Захария тоже что–то кричала и махала руками, а людей там, было уже четверо. Новоприбывший стоял рядом с Клепаном, заложив руки за спину. Увидев его раз, уже не с кем не спутаешь: сила воли, непримиримость читалась в его позе, взгляде, даже с такого расстояния. Бульба махнул мне рукой, призывая возвращаться. Я подчинился.
— Ну ты даёшь брат, я до последнего не верил, а ты раз и… — Клепан, вернувшись к образу доброго весельчака, со всей дури хлопнул меня по спине, чем заставил присесть и пошатнуться.
— Полегче медведь, прибьёшь же, — отреагировал я, вернув себе устойчивость.
— Ох, извини парень, это я не подумавши.
Подошедшая Захария, опять начала только ей понятный ритуал, ощупывание снежной бабы.
— Даже четверти сил не потратил, — отчиталась она перед Бульбой.
— Силён, — утвердил тот, но на выражении лица, это никак не сказалось. — Знавал я, одного телепортера, — двенадцать метров был его предел, раз в сутки.

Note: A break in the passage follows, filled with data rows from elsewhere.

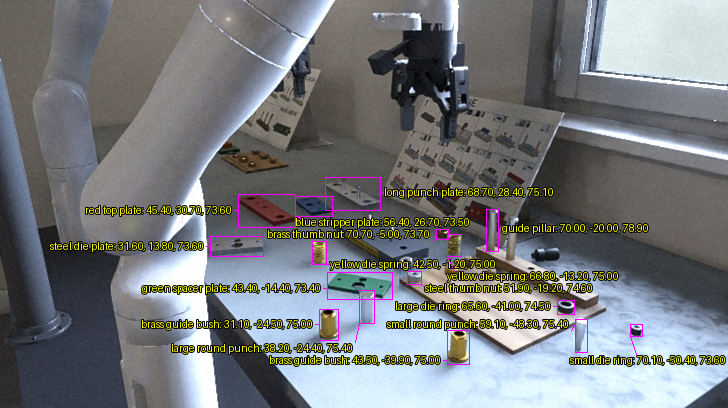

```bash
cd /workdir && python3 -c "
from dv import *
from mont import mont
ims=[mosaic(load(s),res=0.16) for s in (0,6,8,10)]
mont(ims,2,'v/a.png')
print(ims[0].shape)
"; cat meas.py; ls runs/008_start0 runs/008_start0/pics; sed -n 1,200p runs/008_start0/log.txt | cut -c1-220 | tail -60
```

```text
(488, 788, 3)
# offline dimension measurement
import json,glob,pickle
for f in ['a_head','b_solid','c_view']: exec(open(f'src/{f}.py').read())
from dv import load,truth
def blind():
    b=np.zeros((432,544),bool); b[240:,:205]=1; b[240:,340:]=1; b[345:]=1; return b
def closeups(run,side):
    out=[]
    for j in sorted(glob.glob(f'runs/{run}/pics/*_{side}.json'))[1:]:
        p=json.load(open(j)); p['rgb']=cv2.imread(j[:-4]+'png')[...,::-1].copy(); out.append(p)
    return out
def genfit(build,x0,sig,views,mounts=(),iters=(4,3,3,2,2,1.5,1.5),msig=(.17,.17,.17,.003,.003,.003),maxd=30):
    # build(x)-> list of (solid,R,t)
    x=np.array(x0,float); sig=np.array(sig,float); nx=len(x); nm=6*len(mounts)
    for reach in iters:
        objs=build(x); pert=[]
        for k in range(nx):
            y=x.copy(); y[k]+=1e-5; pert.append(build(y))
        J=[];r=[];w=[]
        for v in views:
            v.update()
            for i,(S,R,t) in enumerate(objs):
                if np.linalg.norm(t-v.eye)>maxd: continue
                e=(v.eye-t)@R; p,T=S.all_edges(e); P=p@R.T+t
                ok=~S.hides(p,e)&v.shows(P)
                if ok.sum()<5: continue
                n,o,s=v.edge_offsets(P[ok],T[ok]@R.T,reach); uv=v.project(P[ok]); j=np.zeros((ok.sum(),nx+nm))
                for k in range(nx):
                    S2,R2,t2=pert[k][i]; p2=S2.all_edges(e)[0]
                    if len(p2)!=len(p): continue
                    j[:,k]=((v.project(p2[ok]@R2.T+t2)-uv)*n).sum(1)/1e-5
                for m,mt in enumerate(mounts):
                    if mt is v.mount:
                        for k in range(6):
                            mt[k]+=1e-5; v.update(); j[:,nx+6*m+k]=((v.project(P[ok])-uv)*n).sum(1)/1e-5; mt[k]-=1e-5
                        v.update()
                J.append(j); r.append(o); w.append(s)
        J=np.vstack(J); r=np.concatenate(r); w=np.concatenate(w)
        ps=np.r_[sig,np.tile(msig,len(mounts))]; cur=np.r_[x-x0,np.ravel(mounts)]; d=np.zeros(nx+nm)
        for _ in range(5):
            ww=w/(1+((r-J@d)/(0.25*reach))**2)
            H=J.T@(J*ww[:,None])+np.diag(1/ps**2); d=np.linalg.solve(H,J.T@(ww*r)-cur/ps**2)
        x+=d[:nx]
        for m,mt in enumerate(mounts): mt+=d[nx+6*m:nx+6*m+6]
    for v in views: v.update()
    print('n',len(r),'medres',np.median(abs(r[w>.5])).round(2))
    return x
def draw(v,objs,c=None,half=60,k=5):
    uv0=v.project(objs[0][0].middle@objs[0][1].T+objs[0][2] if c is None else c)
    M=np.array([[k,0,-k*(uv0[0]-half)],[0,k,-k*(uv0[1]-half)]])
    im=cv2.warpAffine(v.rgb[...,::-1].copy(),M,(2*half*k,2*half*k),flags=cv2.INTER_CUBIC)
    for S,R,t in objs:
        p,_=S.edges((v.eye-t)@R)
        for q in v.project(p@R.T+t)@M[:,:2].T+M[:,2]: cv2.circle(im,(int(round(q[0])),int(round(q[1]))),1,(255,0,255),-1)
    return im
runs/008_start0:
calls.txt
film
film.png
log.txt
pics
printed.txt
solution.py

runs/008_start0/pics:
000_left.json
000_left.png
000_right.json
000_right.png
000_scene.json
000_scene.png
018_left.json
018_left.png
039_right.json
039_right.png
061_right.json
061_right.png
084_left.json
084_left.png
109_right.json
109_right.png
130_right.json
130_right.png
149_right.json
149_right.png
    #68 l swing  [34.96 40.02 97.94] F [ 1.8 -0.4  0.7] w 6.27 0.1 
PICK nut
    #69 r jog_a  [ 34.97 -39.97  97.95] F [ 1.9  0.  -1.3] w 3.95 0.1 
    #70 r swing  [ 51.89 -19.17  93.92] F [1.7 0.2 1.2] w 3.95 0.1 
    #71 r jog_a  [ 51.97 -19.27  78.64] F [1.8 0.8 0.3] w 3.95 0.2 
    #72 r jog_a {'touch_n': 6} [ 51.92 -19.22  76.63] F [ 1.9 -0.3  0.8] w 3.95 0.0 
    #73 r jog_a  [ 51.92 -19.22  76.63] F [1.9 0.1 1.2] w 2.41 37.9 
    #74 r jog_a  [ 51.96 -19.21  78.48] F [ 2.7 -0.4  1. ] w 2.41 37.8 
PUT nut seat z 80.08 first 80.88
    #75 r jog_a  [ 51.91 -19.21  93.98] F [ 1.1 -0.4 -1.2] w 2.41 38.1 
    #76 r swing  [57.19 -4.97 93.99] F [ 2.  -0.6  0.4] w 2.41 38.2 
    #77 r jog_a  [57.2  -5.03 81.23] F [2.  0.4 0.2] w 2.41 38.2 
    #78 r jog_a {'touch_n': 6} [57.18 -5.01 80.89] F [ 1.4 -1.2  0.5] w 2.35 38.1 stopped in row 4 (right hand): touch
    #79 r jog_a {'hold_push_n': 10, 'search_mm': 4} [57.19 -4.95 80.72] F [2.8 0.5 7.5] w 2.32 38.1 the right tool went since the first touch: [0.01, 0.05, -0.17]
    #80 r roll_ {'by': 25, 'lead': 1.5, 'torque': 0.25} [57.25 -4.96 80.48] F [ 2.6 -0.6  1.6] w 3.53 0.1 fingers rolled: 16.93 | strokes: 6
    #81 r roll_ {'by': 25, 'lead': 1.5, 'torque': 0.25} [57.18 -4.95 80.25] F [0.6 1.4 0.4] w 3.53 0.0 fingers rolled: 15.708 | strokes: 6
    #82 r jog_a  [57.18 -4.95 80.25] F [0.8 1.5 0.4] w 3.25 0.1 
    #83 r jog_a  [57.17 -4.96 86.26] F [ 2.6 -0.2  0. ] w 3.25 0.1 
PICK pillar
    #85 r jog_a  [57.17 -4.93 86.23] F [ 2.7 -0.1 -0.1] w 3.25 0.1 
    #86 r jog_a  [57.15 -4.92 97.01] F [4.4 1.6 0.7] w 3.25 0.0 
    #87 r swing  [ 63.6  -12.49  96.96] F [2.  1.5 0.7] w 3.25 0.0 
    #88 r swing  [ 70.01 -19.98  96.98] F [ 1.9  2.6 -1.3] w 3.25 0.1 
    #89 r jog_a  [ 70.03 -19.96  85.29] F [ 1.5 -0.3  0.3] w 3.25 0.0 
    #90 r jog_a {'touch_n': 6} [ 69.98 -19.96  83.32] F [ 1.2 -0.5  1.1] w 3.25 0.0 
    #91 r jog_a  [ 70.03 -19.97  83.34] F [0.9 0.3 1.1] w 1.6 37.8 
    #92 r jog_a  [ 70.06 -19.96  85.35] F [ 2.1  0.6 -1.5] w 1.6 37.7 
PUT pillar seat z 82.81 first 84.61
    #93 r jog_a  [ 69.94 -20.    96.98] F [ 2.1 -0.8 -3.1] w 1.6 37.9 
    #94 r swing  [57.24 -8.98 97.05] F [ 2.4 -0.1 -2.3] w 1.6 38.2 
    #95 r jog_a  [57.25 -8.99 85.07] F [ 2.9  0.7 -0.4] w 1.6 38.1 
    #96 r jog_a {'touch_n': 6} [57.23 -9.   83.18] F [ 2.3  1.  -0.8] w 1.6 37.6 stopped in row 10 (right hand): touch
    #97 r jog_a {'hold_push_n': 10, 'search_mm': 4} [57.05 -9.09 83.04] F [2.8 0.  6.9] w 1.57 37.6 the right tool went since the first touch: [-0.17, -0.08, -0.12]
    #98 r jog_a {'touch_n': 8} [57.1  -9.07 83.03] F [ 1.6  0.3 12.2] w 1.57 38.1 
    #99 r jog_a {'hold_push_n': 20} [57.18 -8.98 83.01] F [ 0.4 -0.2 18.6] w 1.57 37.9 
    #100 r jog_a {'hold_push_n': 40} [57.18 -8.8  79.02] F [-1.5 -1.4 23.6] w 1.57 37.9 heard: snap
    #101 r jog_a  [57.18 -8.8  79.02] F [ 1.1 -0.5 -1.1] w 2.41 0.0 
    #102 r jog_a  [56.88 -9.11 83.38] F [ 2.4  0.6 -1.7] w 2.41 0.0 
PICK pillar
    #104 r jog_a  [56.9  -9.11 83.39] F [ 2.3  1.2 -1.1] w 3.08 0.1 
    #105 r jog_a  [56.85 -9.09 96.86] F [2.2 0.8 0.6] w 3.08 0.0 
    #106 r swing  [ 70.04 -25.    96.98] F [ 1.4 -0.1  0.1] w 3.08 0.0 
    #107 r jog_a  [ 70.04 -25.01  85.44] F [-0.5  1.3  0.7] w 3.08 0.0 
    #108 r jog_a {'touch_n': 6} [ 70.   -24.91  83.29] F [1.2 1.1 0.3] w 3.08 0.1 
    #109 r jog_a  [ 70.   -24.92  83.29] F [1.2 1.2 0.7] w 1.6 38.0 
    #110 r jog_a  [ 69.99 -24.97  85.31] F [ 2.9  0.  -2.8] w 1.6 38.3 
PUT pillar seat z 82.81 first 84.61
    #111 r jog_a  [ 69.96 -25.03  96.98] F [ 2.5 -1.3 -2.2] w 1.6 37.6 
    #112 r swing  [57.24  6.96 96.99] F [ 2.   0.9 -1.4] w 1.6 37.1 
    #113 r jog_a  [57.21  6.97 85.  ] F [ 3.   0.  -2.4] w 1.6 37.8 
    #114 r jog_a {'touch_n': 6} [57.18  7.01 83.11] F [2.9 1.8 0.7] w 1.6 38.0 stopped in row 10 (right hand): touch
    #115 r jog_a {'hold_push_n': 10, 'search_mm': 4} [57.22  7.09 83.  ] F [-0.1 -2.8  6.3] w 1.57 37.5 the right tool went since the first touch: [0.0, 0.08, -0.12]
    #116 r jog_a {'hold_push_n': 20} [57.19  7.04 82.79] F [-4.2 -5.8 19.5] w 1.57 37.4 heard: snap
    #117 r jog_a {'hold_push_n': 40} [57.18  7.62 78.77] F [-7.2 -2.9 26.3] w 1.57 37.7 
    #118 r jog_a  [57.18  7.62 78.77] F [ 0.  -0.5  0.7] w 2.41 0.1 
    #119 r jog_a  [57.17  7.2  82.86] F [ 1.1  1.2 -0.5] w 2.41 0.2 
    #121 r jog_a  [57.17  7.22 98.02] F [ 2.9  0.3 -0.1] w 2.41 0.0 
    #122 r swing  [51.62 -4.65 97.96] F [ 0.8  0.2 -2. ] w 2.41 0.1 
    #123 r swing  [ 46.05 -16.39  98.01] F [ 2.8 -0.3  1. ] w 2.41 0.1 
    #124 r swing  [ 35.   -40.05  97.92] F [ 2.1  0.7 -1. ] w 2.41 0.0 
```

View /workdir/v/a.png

— Так это вообще не о чем, — вставил слово здоровяк, — Правда двести пятьдесят, тоже маловато…
— Он уже прыгал на два с лишним километра, — перебил его Бульба.
— Какое будет расстояние? — поинтересовался я.
— Три и семь, может три и пять, ближе подойти невозможно, — недолго думая, выдал командир.
— Значит, мне нужно, — начал размышлять я вслух, — Взять посылку весом сто двадцать кило, совершить прыжок в четыре километра, оставить её там и вернуться?
— Примерно так, — подтвердил Бульба. — Справишься?
Хоть он и спросил, но было похоже на утверждение.
А что мне мешает вытянуть из ситуации больше плюсов? Без разницы каких, информация это, или что–то материальное.
— Не знаю, я тут новичок, но слышал, что на развитие дара нужно время.
— Тут ты прав, месяцы и даже годы. На Стиксе, мало кто столько живёт… но события можно форсировать, — на этих словах, Бульба посмотрел на Клепана, тот, неопределённо пожал плечами. — Но это позже, сначала выясним границы твоих умений.
Тем временем, Кабан приволок откуда–то, две двухпудовые гири и бросил на меня многозначительный взгляд.
— Пятьдесят плюс тридцать два, — ответил я, на немой вопрос.
Кваз тут же расстегнул сумку с боеприпасами и сунул в неё одну гирю.
— Ты уверен? — поинтересовалась знахарка.